Coopetel celebra sus 56 años de vida institucional, una trayectoria marcada por el crecimiento, la transformación tecnológica y el compromiso de generaciones de vecinos que impulsaron una cooperativa que nació para resolver una necesidad concreta de comunicación y que hoy se posiciona como una de las organizaciones de referencia de la Patagonia.
En el marco del aniversario, Facundo Andreassi, secretario del Consejo de Administración, recordó los orígenes de la cooperativa y cómo era la realidad de las comunicaciones hace más de medio siglo. En aquellos tiempos, las comunicaciones telefónicas eran principalmente locales y realizar una llamada de larga distancia implicaba recurrir a sistemas de radiofrecuencia y horarios determinados.
Andreassi recordó que incluso la creación de la cooperativa fue inicialmente resistida por algunos vecinos, que no terminaban de comprender la necesidad de contar con teléfonos para comunicarse dentro de una comunidad donde las distancias parecían más cortas y el contacto entre vecinos era cotidiano.
“Preguntaban para qué, si uno salía y pegaba un grito o iba a lo del vecino”, relató al describir aquella realidad que hoy parece lejana.
A 56 años de aquellos primeros pasos, el escenario cambió completamente.
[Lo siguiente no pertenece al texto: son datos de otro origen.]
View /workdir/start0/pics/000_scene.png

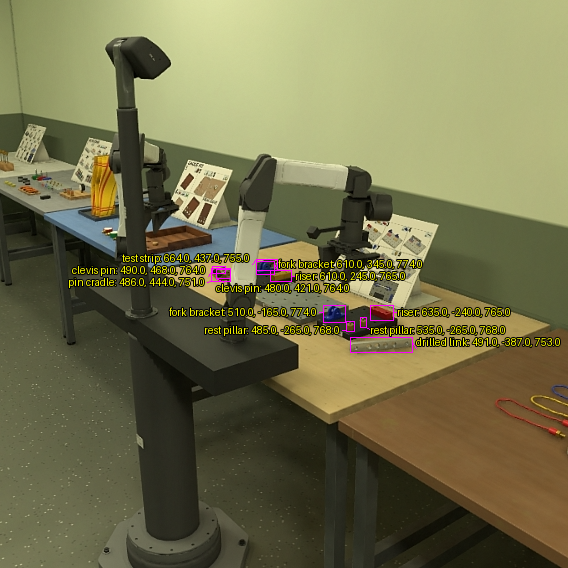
La sociedad pasó de contar con comunicaciones limitadas a vivir permanentemente conectada. Andreassi planteó incluso una reflexión sobre esa transformación: actualmente la conectividad forma parte de prácticamente todos los aspectos de la vida cotidiana, al punto de que muchas veces las personas comparten una misma mesa mientras permanecen pendientes de sus teléfonos celulares.
La historia de las telecomunicaciones en El Bolsón también estuvo marcada por aquellos primeros operadores telefónicos y los antiguos sistemas de clavijas, donde las comunicaciones eran conectadas manualmente. Con el paso de los años llegaron los locutorios, especialmente importantes durante las décadas previas a la masificación de los teléfonos celulares, hasta desembocar en el escenario tecnológico actual.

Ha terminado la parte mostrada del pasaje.